L’un des effets de cette mesure est de renforcer le dialogue entre l’administration et les usagers ainsi qu’une plus grande transparence dans le fonctionnement des pouvoirs publics. Face aux nombreuses demandes qui vont s’adresser à eux, les pouvoirs publics seront obligés de publier le maximum de documents en ligne. Ce qui facilitera également le travail d’investigation mené par les médias, les chercheurs et les organisations de la société civile. Il est vain de parler de contrôle citoyen quand les pouvoirs publics ont le monopole de l’information publique. Au XXIe siècle, on ne peut concevoir la citoyenneté démocratique en l’absence d’un accès public universel aux documents de l’administration.
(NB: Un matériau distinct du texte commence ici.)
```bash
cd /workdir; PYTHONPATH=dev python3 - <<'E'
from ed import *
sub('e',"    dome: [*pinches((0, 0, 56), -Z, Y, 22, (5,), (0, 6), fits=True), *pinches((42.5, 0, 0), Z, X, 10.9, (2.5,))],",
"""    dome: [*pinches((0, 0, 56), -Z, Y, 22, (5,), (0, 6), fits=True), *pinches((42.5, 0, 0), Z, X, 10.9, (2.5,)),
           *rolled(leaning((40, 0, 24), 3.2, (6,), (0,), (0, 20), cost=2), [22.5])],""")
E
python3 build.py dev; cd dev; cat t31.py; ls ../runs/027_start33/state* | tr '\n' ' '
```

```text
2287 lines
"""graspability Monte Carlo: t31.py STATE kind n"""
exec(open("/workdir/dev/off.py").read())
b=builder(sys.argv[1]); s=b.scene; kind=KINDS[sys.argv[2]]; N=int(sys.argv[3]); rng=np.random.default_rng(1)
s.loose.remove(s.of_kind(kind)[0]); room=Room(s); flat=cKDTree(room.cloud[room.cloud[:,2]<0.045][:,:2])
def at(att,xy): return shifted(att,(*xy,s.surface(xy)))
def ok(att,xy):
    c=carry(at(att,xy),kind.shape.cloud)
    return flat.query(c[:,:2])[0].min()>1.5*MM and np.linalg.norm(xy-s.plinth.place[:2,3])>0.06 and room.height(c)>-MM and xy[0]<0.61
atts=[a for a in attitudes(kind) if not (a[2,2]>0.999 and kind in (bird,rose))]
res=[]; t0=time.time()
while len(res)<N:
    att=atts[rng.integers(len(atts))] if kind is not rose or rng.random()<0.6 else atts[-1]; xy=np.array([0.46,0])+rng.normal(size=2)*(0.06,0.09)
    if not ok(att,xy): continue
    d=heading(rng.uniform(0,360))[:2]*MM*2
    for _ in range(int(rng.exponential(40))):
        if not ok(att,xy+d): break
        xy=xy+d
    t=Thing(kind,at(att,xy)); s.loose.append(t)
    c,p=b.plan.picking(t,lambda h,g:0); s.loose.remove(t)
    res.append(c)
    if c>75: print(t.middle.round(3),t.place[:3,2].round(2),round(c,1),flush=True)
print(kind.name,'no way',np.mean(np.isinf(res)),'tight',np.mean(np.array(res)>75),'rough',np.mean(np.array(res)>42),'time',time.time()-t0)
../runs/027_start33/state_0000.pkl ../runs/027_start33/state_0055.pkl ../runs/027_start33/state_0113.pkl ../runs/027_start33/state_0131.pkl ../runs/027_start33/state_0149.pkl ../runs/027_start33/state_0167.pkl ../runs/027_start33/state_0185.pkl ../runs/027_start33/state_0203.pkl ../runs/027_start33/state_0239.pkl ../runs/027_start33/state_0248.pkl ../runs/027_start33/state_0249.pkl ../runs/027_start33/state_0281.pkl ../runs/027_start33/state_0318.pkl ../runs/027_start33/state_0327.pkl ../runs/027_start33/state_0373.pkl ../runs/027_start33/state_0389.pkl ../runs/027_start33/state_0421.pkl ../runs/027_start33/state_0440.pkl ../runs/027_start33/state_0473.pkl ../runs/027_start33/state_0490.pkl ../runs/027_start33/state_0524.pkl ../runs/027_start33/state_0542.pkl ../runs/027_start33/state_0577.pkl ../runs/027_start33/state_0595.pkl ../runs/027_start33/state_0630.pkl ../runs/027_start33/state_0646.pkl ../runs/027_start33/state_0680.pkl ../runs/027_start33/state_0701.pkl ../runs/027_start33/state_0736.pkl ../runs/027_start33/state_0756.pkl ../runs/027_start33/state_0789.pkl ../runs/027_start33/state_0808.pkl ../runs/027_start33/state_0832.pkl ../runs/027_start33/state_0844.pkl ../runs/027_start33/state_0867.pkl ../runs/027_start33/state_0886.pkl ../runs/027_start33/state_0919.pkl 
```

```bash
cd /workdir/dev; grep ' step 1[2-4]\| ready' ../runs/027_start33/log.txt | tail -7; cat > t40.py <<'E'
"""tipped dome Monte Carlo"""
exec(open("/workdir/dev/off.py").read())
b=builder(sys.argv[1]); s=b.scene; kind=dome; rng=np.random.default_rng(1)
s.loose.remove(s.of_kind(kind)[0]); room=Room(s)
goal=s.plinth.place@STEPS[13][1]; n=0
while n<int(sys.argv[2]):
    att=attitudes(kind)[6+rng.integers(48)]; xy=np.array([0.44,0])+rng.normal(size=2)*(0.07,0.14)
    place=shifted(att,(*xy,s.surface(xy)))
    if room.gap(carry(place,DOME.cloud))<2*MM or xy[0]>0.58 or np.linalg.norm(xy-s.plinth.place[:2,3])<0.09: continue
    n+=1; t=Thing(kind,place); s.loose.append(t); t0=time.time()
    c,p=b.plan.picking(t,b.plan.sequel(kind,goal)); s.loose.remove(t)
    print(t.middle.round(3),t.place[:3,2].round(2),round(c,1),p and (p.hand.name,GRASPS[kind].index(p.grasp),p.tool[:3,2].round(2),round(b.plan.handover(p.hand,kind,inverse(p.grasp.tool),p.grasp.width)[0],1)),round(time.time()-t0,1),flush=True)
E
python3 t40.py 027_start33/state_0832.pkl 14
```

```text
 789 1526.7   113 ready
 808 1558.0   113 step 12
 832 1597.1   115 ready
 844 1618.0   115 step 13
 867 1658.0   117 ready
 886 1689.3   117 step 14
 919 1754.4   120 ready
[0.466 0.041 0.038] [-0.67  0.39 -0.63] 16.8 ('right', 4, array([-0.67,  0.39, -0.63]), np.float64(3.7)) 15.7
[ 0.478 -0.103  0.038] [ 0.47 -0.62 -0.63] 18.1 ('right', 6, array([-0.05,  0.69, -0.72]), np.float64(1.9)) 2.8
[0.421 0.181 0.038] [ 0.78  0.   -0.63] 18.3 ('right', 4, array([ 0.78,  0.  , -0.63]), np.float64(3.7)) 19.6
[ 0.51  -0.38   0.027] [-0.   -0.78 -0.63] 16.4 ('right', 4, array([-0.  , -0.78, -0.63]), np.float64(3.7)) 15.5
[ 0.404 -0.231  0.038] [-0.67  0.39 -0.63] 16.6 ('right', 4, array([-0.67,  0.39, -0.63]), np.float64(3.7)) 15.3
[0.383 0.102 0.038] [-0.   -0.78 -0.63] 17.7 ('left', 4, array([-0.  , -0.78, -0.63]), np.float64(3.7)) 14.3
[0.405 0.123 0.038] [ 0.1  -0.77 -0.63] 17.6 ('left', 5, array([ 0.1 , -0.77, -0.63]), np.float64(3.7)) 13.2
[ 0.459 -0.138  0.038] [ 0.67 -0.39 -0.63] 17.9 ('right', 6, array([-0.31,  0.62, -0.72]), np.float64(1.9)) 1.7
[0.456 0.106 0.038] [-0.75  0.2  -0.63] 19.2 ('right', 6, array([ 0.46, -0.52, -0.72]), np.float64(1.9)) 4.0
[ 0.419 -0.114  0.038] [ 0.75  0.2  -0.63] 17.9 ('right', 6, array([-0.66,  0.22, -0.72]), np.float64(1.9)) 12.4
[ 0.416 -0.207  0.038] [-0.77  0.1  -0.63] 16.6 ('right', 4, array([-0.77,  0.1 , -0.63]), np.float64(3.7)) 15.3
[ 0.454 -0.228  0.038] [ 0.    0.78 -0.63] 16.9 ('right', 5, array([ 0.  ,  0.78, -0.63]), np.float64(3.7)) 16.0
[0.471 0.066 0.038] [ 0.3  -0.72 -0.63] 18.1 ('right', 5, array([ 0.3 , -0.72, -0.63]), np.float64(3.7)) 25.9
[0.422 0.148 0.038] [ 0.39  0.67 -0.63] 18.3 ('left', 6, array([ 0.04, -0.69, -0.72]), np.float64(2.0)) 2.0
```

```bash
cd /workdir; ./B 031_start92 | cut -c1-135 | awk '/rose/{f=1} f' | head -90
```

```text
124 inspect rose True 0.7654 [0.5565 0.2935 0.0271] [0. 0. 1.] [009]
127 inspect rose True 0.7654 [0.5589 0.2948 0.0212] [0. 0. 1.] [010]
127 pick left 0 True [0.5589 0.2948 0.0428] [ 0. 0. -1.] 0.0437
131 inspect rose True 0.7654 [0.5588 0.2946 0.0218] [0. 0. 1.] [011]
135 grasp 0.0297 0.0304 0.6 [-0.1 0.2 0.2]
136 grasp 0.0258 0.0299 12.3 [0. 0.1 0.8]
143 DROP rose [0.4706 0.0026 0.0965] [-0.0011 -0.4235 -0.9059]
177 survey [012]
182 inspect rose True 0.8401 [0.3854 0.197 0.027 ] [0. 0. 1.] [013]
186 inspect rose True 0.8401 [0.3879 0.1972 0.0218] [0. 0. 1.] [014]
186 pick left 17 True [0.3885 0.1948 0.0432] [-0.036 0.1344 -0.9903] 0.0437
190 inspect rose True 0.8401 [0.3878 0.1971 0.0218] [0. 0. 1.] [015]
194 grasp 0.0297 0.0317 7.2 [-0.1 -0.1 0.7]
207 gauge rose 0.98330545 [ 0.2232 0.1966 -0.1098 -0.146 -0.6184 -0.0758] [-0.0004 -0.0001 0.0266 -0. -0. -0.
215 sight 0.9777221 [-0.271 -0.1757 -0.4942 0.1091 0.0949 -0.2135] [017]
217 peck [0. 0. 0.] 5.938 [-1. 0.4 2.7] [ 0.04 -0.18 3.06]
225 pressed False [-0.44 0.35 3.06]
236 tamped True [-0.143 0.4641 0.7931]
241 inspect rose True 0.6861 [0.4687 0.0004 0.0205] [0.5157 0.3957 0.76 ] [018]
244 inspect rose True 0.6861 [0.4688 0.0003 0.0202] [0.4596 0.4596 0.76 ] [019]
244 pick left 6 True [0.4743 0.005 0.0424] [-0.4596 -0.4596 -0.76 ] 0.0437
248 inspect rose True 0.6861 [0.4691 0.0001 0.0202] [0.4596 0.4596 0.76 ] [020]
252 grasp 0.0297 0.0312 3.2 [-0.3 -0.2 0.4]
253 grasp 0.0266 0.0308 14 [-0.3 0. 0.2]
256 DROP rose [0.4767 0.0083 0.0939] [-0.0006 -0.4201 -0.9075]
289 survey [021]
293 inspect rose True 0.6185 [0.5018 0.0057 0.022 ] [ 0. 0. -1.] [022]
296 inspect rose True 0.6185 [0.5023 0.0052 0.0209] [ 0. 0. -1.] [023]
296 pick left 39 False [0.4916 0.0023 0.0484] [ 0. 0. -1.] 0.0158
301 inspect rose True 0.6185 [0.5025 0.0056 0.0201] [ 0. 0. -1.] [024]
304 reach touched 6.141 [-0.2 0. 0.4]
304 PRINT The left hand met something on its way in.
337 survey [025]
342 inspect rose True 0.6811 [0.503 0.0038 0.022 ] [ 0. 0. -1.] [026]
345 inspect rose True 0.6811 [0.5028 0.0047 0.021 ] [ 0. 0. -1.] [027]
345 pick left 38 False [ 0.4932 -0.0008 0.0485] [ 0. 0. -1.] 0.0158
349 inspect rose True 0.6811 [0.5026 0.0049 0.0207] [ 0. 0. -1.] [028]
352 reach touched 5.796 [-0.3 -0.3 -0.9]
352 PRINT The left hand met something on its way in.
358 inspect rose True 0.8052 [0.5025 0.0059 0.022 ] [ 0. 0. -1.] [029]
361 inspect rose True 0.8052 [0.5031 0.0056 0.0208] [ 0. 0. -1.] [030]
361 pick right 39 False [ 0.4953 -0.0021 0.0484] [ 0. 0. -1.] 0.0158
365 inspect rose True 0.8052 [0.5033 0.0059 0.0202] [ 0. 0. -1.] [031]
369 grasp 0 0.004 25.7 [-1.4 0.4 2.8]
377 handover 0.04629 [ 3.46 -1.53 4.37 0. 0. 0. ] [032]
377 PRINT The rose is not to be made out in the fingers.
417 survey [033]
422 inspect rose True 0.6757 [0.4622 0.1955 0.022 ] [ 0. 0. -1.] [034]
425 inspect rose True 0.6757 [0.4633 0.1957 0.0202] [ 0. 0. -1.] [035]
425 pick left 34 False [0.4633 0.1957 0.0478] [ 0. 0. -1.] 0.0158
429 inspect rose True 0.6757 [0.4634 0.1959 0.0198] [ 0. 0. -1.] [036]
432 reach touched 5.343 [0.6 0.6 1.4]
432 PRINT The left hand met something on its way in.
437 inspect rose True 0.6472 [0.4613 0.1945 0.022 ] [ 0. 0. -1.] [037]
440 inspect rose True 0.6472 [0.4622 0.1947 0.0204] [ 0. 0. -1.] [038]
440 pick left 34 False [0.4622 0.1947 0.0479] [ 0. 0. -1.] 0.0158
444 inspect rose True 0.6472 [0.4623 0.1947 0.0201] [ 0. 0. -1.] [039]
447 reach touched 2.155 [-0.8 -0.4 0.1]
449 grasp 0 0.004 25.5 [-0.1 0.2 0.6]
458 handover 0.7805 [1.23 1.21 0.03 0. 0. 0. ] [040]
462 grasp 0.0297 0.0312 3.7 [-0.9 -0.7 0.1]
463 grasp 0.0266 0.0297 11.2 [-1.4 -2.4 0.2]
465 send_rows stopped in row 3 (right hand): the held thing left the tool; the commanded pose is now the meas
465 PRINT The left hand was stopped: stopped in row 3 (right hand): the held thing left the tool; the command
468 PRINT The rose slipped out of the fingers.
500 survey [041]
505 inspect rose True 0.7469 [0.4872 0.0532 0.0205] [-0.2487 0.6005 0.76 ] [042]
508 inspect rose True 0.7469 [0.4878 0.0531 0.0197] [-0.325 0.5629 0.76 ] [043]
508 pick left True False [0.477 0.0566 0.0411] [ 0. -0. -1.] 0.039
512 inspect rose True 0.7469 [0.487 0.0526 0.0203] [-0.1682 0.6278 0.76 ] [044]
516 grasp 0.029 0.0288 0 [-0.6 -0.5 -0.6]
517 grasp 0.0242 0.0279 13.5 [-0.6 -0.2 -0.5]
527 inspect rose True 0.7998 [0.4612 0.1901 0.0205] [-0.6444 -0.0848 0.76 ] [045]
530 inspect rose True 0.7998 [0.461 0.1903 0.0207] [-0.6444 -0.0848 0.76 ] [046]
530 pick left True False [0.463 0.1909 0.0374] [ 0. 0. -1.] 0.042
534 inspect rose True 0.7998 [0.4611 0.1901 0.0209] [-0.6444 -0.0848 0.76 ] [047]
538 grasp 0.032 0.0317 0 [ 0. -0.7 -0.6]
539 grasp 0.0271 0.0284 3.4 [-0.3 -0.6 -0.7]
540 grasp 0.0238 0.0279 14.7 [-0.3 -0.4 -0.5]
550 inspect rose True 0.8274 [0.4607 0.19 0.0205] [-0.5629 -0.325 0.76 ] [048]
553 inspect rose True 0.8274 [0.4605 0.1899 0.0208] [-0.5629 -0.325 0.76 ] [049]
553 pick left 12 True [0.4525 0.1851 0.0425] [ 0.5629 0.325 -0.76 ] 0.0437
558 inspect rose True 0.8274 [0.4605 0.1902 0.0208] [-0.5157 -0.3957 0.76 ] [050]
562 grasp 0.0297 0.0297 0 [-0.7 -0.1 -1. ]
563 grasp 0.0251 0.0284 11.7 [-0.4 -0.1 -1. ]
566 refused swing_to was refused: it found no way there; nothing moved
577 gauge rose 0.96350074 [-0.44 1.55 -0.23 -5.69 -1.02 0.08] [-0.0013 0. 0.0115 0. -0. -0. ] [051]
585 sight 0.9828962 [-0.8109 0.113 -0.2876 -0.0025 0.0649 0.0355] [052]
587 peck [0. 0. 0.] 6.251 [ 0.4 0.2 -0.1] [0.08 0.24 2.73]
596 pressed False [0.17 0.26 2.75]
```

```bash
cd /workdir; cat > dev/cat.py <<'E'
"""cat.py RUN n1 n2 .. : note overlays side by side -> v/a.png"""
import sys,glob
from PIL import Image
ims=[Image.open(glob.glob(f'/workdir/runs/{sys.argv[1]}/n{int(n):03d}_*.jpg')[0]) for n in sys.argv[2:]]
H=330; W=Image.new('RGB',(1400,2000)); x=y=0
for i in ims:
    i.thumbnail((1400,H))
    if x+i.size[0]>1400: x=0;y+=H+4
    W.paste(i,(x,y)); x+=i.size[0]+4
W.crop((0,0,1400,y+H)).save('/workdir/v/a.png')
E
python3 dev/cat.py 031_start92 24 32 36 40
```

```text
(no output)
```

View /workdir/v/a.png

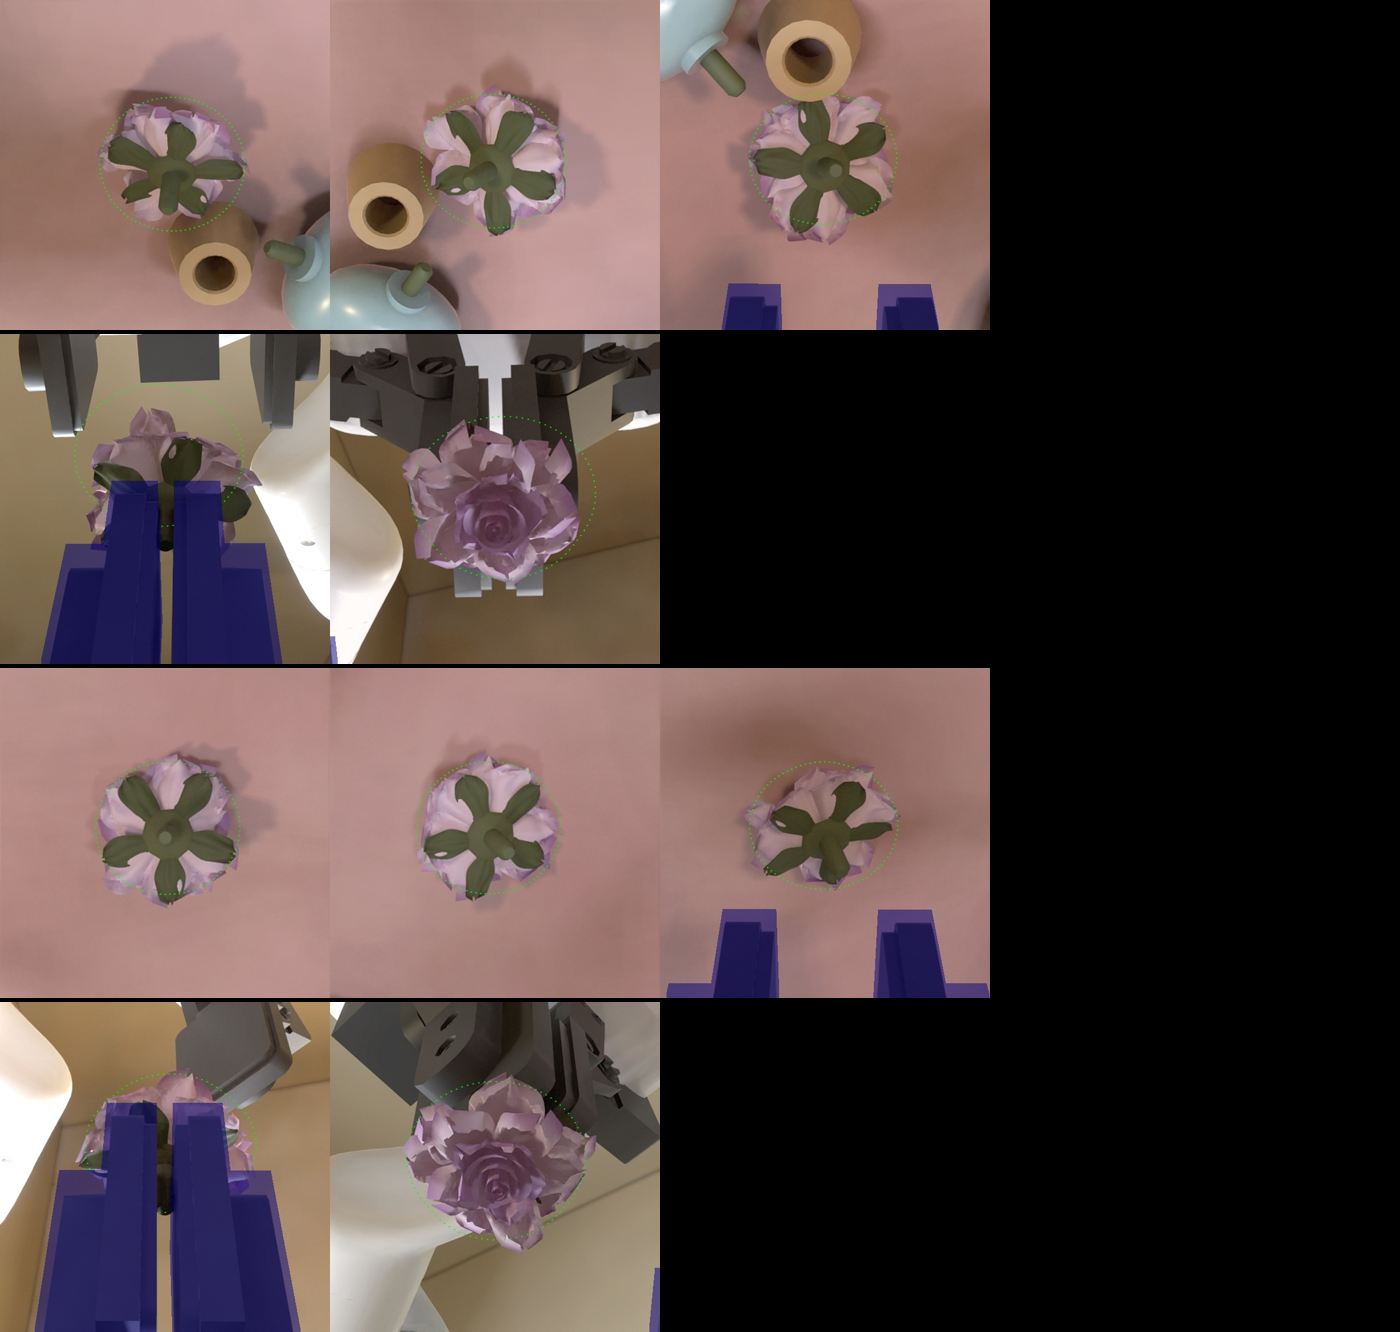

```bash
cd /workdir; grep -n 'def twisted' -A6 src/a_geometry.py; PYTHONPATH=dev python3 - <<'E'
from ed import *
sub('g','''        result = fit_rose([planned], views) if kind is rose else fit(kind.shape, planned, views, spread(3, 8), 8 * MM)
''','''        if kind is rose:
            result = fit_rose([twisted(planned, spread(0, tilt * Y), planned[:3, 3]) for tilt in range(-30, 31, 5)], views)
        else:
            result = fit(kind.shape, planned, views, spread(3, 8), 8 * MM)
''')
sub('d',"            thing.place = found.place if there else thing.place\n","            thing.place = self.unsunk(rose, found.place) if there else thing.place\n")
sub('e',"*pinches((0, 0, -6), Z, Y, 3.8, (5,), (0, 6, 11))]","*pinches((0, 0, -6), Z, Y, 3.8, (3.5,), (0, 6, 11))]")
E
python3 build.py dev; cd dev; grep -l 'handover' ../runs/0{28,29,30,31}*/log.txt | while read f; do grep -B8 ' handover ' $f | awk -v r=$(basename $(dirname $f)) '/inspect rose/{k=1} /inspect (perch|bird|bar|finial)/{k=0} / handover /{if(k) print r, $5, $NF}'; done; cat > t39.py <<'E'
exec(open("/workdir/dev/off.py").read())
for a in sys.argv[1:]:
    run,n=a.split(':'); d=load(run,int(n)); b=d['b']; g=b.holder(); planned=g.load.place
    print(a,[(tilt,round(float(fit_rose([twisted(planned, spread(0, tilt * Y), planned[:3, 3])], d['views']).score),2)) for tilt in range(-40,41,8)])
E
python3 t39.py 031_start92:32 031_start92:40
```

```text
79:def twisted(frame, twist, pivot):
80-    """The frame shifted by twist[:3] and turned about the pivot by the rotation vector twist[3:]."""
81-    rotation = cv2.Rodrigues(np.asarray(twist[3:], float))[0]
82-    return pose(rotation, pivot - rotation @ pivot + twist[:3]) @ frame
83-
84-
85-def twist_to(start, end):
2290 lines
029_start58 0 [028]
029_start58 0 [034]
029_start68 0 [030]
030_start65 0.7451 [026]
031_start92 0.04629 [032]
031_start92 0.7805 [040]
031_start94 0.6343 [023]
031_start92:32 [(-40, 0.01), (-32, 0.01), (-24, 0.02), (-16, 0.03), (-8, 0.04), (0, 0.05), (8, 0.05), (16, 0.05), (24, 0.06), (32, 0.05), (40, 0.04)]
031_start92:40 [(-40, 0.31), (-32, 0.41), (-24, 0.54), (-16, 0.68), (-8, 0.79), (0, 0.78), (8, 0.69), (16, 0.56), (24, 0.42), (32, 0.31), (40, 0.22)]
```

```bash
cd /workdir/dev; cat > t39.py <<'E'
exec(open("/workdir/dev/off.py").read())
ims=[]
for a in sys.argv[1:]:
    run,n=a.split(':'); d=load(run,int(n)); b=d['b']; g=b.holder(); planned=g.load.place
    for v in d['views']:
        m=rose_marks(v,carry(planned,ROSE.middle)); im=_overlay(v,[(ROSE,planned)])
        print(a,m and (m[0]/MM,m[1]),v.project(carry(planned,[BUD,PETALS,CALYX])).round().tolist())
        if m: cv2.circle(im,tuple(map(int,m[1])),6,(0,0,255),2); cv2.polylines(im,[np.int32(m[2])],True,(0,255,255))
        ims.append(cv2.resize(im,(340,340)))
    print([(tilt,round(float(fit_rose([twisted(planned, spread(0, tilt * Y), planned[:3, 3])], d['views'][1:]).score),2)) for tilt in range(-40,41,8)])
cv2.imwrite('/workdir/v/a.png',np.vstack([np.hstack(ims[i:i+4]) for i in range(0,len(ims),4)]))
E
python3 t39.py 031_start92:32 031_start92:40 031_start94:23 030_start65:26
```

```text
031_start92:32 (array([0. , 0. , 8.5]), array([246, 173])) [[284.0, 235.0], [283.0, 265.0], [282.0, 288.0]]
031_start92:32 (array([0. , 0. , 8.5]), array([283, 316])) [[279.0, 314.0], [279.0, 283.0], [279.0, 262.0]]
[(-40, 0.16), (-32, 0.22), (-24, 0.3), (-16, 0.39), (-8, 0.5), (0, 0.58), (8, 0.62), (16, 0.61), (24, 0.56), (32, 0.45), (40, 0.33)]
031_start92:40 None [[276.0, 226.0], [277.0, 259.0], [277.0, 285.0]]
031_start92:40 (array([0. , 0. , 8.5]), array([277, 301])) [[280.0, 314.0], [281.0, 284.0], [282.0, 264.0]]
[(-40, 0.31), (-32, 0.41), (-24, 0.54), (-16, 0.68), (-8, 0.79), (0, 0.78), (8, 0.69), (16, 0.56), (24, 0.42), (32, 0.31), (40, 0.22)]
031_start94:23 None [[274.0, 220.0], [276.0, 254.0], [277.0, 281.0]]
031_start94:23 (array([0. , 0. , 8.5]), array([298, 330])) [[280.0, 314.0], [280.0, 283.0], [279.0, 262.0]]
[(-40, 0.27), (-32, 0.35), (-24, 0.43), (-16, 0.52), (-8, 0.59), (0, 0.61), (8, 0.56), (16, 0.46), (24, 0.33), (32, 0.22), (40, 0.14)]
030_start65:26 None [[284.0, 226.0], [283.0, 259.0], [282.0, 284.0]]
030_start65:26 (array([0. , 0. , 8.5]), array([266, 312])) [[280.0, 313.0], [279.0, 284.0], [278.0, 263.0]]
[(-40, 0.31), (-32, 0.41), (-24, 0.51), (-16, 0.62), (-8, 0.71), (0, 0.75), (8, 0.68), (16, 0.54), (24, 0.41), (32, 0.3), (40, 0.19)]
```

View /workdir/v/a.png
Accorder une protection constitutionnelle à nos ressources naturelles
Notre constitution est silencieuse sur la question de la protection de nos ressources naturelles, ces leviers de notre prospérité et de celle des générations futures. Face à la recrudescence des pratiques d’un autre âge, nous pensons entre autres à la « boulimie » foncière et aux impacts écologiques délétères de l’exploitation minière, il est important que notre Constitution affirme avec panache l’obligation pour l’Etat de protéger nos terres, nos ressources en eau, nos ressources naturelles, notre environnement de manière plus générale. Ce qui passe entre autres par un renforcement des pouvoirs des populations au niveau des communautés de base.
Telles sont pour le moment nos principales propositions. Nous sommes disponibles à échanger plus en profondeur là-dessus et à les confronter avec d’éventuels arguments contradictoires. Sans un élargissement des pouvoirs des citoyens ordinaires, nous ne pourrons que difficilement émerger des sempiternelles turpitudes de notre vie politique.
Le président de la CNRI, le professeur Amadou Mahtar Mbow a déclaré dans la presse que « la démocratie participative est la meilleure des choses pour engager tous les citoyens. Nous pensons qu’une Constitution si complexe qu’elle soit, ne doit pas être le fait seulement de quelques spécialistes, mais elle doit être l’affaire de l’ensemble de la collectivité nationale pour laquelle elle est élaborée. La Constitution n’est pas destinée à une élite intellectuelle, mais à tout le peuple. »[5]
C’est exactement sur ce terrain que nous attendons la CNRI. Certes, il est toujours bien de consulter le peuple. Mais c’est encore mieux de donner l’initiative au peuple. La capacité à franchir ce pas décisif sera le test ultime de la vigueur et de la sincérité des convictions démocratiques de la CNRI et du Chef de l’Etat. Ce sera la seule manière de donner un contenu conséquent à une souveraineté populaire qui demeure largement fictive malgré les incantations de nos infatigables démagogues.
………..
Références
[1] Sphères de Justice. Une défense du pluralisme et de l’égalité, Seuil, 2013, pp.398-399.
[2] Montesquieu, De l’Esprit des Lois, Livre XI, chap.6.
[3] Emmanuel Kant, Projet de Paix Perpétuelle, Königsberg, chez Frédéric Nicolovius, 1796, traduit de l’allemand, pp.29-30.
[4] Charles Francis Adams eds. The Works of John Adams, Second President of the United States, volume 4, Boston, Charles C. Little and James Brown, 1851, p.316.
[5] Voir l’article du journal Le Soleil du 21 juin 2013, « La commission nationale de réforme des institutions ouverte à toutes les sensibilités ».